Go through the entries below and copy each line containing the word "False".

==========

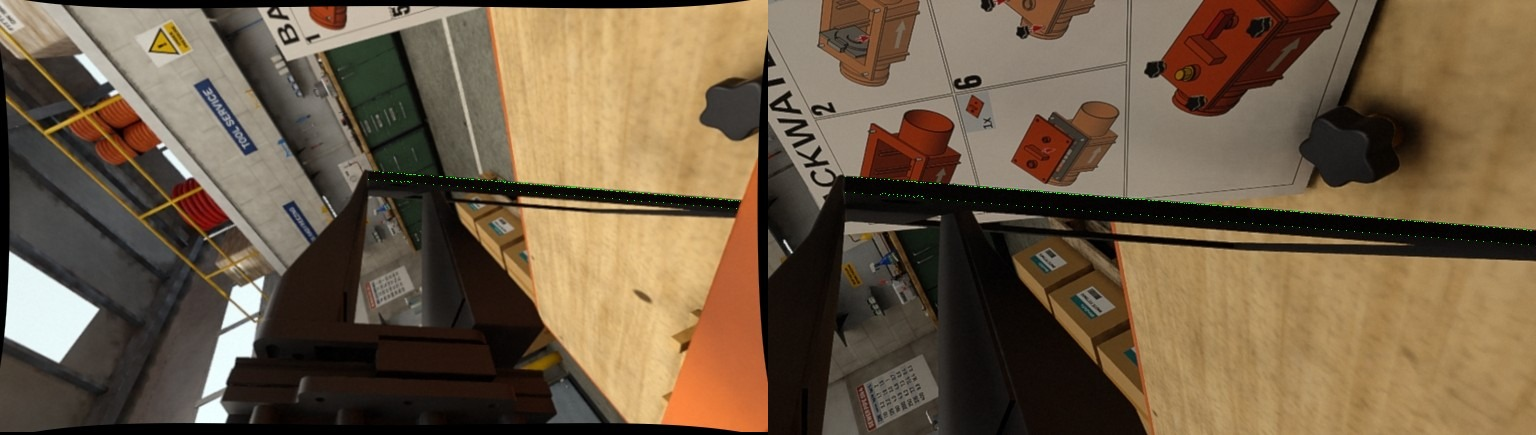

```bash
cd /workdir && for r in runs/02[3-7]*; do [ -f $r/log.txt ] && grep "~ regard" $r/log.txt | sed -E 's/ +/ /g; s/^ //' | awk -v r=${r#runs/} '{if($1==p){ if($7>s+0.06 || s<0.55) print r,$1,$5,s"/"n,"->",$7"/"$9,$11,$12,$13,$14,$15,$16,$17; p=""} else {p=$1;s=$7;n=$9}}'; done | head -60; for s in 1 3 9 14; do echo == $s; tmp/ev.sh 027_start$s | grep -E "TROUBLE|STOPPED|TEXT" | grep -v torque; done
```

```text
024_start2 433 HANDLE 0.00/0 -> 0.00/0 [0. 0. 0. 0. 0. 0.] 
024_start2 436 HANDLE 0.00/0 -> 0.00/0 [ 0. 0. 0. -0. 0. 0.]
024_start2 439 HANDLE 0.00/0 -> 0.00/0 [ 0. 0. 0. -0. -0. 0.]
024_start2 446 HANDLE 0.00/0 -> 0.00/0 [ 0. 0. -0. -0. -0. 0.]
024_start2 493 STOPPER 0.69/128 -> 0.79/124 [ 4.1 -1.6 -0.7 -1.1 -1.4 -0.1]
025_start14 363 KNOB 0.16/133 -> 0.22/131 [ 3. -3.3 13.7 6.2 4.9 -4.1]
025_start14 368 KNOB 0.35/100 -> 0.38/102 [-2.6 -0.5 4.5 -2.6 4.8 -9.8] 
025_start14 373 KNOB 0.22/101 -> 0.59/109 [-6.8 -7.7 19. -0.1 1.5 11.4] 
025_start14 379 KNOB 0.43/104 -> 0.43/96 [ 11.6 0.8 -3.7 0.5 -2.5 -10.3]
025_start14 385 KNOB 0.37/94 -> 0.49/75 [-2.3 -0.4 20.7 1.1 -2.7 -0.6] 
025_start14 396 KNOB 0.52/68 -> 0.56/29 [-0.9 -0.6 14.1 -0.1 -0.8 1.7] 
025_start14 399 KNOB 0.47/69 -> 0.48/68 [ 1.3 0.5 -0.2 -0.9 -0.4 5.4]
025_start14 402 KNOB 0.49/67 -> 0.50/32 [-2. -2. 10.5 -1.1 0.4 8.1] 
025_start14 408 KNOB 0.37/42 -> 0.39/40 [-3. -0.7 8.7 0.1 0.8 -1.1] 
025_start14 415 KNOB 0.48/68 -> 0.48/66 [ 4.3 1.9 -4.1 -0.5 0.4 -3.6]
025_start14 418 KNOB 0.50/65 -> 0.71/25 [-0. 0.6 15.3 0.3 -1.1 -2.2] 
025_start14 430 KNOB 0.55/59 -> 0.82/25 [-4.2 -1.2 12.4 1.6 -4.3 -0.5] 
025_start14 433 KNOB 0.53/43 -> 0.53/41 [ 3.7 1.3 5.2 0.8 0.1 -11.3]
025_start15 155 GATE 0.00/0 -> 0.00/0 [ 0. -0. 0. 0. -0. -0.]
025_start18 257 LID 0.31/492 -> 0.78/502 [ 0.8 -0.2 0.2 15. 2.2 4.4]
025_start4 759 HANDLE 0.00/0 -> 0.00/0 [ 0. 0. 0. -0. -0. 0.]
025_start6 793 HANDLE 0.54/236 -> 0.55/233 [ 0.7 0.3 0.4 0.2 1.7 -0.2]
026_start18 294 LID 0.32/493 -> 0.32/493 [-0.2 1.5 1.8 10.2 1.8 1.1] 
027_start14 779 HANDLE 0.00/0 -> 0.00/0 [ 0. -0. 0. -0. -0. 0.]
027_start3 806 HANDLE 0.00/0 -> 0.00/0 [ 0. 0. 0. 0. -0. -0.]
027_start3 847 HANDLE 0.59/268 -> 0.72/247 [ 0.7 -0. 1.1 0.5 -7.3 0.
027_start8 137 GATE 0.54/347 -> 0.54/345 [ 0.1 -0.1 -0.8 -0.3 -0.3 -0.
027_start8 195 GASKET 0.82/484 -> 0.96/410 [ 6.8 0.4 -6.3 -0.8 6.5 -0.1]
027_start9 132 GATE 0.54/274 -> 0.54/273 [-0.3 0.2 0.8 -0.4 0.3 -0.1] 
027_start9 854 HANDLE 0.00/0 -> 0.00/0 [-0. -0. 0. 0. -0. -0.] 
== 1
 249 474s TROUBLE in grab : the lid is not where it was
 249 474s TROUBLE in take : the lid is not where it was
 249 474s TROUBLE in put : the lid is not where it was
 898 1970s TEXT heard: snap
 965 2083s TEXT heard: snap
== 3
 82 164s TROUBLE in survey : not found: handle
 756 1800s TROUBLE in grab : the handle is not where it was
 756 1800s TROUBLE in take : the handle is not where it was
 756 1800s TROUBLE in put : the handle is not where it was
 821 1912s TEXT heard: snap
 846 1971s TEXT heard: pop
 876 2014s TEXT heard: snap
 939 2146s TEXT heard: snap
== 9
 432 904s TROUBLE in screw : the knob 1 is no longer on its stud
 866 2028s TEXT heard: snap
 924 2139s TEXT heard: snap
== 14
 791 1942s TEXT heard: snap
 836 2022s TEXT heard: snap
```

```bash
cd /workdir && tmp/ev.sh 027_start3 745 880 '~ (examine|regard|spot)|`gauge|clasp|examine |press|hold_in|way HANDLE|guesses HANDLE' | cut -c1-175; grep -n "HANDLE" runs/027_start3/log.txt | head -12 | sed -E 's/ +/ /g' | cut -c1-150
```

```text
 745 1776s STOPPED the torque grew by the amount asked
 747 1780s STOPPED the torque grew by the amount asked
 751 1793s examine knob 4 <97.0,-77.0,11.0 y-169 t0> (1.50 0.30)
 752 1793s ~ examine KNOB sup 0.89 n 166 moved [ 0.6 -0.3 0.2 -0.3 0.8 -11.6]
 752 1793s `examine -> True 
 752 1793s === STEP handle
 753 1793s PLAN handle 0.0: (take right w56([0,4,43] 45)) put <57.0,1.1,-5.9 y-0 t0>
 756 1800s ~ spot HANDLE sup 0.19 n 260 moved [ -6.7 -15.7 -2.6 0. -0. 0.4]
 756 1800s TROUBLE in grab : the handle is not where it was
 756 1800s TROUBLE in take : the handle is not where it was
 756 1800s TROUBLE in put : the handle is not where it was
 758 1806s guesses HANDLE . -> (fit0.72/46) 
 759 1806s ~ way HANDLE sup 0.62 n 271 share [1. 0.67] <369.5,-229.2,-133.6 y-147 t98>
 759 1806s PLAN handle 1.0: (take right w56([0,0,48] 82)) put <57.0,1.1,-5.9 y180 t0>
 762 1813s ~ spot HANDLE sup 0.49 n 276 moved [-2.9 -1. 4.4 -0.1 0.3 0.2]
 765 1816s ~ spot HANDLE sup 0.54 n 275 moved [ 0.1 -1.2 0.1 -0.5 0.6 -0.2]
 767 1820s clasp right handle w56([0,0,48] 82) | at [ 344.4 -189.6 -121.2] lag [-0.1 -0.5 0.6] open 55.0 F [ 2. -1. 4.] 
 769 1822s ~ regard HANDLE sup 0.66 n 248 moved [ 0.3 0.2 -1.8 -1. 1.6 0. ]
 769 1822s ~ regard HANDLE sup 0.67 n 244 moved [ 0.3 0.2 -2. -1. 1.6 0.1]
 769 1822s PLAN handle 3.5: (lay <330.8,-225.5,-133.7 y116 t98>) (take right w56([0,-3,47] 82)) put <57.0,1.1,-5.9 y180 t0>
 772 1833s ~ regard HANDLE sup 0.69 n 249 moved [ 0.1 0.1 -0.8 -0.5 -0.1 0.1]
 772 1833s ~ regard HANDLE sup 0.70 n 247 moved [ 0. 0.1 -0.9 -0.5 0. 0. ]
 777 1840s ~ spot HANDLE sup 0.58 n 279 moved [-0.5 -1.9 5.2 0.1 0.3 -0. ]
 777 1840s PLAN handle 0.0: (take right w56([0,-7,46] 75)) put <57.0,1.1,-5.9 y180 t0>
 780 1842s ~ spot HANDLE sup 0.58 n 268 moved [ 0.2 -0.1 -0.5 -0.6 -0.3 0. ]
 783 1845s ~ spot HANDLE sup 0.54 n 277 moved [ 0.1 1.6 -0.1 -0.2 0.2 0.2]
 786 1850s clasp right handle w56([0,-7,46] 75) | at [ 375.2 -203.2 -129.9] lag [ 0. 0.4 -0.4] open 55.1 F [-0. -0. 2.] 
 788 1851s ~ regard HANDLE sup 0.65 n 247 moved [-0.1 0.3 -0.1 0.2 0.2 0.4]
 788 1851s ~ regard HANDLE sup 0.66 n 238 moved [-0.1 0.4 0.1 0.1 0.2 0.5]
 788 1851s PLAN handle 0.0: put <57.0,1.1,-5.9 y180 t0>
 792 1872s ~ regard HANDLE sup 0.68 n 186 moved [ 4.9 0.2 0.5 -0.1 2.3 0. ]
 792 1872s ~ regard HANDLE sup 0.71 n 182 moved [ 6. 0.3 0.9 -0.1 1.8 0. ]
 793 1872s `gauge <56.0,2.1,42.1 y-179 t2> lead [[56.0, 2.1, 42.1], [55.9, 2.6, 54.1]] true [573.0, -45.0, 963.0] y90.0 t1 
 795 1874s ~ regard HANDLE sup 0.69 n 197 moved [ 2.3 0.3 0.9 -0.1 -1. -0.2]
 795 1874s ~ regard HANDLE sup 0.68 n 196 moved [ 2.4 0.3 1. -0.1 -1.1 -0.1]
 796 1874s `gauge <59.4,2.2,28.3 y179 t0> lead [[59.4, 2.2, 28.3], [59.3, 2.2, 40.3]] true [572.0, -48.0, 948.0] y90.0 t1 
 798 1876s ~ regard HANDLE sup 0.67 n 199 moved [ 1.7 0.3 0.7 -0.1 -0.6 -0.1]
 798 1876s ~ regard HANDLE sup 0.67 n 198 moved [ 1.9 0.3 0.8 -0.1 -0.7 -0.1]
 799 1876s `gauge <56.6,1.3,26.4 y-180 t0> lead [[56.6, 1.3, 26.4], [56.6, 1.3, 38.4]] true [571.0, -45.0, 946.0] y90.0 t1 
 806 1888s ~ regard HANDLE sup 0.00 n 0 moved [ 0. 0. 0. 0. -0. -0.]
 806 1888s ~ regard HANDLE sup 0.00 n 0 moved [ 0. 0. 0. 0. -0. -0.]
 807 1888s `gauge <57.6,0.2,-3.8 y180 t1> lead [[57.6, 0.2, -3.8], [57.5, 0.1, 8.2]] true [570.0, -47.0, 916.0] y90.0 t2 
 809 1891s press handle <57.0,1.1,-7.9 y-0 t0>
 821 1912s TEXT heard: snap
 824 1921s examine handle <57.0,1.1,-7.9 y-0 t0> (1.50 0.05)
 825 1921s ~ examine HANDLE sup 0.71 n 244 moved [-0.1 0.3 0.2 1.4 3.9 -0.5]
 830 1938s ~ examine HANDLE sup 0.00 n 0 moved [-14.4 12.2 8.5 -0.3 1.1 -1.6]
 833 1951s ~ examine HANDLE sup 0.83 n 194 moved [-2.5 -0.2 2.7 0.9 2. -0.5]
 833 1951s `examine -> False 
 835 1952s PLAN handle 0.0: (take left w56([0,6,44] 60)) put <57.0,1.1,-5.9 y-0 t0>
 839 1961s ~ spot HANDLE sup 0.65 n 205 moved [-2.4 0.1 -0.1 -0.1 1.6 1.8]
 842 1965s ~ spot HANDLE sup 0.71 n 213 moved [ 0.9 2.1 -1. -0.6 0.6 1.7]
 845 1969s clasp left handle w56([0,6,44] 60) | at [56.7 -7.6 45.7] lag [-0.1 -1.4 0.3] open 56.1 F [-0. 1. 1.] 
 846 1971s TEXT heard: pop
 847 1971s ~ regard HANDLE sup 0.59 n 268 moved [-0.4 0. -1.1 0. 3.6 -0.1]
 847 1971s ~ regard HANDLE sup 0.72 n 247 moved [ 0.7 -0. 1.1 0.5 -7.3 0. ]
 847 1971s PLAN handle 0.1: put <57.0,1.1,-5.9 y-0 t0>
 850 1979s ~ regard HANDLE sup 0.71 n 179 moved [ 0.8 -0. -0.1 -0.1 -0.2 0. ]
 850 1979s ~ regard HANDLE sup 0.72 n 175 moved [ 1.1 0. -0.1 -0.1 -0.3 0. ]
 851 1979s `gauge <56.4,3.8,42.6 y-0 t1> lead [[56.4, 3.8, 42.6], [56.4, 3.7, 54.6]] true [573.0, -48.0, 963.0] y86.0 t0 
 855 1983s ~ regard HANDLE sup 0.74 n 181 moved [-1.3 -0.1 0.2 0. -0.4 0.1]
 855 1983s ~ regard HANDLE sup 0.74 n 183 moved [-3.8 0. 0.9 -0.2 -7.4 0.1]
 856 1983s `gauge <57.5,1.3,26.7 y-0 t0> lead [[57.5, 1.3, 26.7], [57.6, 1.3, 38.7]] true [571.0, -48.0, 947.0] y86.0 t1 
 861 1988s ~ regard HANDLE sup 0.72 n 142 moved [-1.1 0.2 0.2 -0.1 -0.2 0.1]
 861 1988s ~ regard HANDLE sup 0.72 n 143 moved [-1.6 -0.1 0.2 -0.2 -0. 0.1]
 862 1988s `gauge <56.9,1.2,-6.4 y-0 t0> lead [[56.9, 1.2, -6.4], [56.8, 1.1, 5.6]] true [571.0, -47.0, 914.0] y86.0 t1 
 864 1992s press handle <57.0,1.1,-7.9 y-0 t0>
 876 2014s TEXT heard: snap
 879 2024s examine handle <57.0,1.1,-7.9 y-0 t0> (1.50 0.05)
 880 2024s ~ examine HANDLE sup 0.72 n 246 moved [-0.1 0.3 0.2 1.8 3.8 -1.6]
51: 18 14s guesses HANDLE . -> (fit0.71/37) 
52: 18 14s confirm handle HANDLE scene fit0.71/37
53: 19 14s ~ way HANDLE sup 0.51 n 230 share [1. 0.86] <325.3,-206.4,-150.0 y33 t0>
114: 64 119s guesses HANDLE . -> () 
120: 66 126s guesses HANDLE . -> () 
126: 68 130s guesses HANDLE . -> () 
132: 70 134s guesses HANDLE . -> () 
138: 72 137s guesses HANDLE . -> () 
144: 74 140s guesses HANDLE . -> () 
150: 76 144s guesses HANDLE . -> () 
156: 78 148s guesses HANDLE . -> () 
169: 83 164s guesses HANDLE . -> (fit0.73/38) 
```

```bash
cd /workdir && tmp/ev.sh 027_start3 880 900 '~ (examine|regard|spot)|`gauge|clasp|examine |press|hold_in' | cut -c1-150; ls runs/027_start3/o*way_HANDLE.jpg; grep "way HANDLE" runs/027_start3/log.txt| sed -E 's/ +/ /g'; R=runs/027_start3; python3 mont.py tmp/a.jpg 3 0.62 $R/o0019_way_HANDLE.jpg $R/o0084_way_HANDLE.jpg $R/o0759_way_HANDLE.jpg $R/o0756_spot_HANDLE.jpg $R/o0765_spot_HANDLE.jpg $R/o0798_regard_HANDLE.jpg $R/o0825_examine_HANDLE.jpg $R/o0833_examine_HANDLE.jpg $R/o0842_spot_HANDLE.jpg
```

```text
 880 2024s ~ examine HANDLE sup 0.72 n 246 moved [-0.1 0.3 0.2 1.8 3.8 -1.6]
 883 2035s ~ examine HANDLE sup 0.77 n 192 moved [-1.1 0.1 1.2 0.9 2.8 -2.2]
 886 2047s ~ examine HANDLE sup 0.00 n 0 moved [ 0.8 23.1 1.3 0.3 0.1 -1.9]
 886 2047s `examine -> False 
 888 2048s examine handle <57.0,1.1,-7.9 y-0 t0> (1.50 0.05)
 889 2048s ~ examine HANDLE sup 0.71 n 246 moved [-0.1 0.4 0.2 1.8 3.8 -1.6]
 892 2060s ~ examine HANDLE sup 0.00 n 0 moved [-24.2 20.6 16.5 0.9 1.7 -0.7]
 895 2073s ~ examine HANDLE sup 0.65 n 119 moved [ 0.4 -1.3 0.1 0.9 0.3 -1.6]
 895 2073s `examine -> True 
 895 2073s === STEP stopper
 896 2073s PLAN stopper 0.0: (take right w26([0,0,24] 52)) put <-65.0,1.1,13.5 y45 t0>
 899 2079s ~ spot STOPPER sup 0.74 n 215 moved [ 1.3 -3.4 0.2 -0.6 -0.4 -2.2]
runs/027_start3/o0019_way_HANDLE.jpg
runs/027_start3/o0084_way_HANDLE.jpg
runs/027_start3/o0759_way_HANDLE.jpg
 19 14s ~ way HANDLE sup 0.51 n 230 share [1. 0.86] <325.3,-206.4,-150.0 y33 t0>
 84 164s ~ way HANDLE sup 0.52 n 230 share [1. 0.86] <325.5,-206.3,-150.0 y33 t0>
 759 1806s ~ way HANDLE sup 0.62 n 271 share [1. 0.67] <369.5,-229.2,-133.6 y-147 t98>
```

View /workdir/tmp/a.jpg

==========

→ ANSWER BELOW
 833 1951s `examine -> False 
 886 2047s `examine -> False 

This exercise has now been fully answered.